Winner was an only child, born in Hampstead, London, England, to Helen (née Zlota) and George Joseph Winner (1910-1975), a company director. His family was Jewish; his mother was Polish and his father of Russian extraction. Following his father’s death, Winner’s mother gambled recklessly and sold art and furniture worth around £10m at the time, bequeathed to her not only for her life but to Michael thereafter. She died aged 78 in 1984.
He was educated at St Christopher School, Letchworth, and Downing College, Cambridge, where he read law and economics. He also edited the university’s student newspaper, Varsity (he was the youngest ever editor up to that time, both in age and in terms of his university career, being only in the second term of his second year).
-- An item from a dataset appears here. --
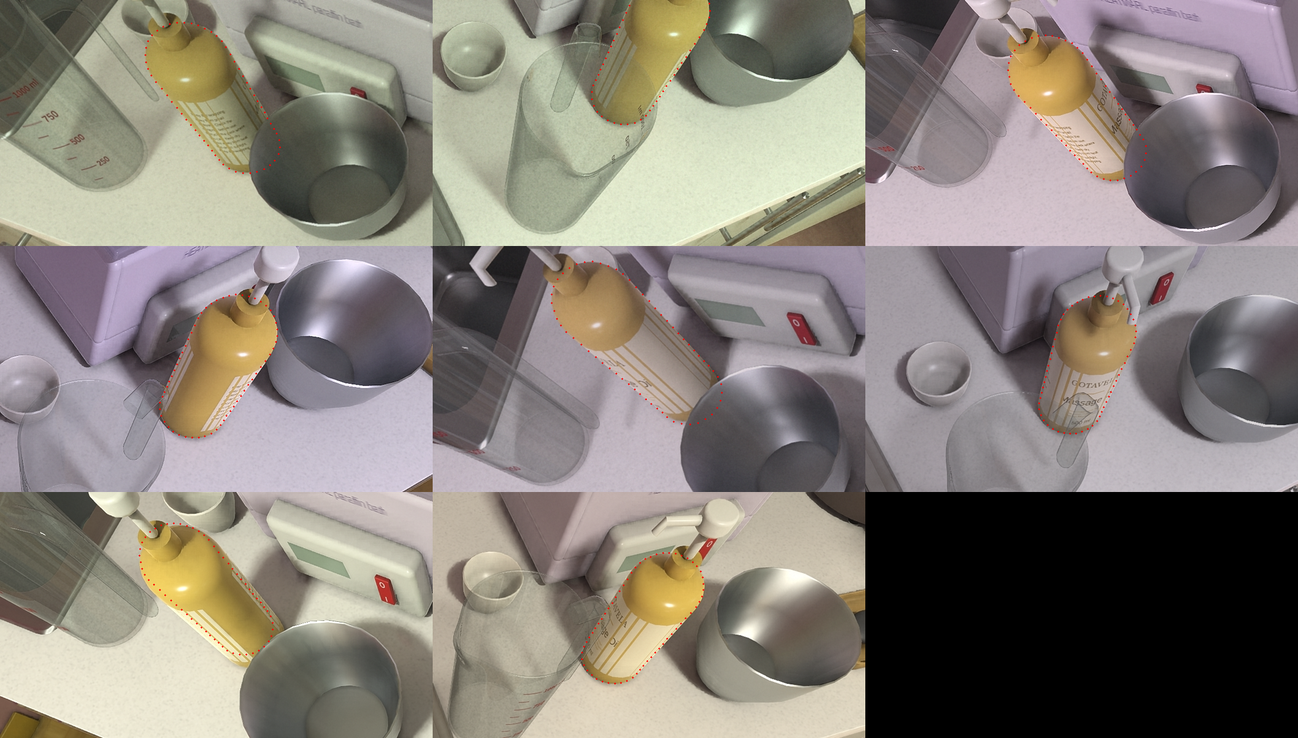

Winner had earlier written a newspaper column, ‘Michael Winner’s Showbiz Gossip,’ in the Kensington Post from the age of 14. The first issue of Showgirl Glamour Revue in 1955 has him writing another film and showbusiness gossip column, “Winner’s World”. Such jobs allowed him to meet and interview several leading film personalities, including James Stewart and Marlene Dietrich. He also wrote for the New Musical Express.
He began his screen career as an assistant director of BBC television programmes, cinema shorts, and full-length “B” productions, occasionally writing screenplays. In 1957 he directed his first travelogue, This is Belgium, shot largely on location in East Grinstead. His first on-screen credit was earned as a writer for the crime film Man with a Gun (1958) directed by Montgomery Tully. Winner’s first credit on a cinema short was Associate Producer on the film Floating Fortress (1959) produced by Harold Baim. Winner’s first project as a lead director involved another story he wrote, Shoot to Kill (1960). He would regularly edit his own movies, using the pseudonym “Arnold Crust”. He graduated to first features with Play It Cool (1962), a pop musical starring Billy Fury.
Winner’s first significant film was West 11 (1963), a sympathetic study of rootless drifters in the then seedy Notting Hill area of London. Filmed on location (always Winner’s preference), with a script by Willis Hall and Keith Waterhouse, the film remains an interesting contribution to the working-class realism wave of the early 1960s. Following differences with his producer, Daniel Angel, Winner (who had wanted to cast Julie Christie in the main female role) resolved to produce as well as direct his films and set up his own company, Scimitar. The Girl-Getters (1964) and the hectic, dystopian I’ll Never Forget What’s’isname (1967) were paired pieces starring Oliver Reed that continued Winner’s exploration of alienated youth adrift in a rising tide of affluence, dreaming of an alternative life they can never achieve. These films and the exuberant ‘Swinging London’ comedy The Jokers (1967), also starring Reed, were well-suited to Winner’s restless, intrusive camera style and staccato editing. They were followed by Hannibal Brooks (1969), a witty Second World War comedy written by Dick Clement and Ian La Frenais, which attracted attention in America and led to Winner pursuing a Hollywood career in the 1970s.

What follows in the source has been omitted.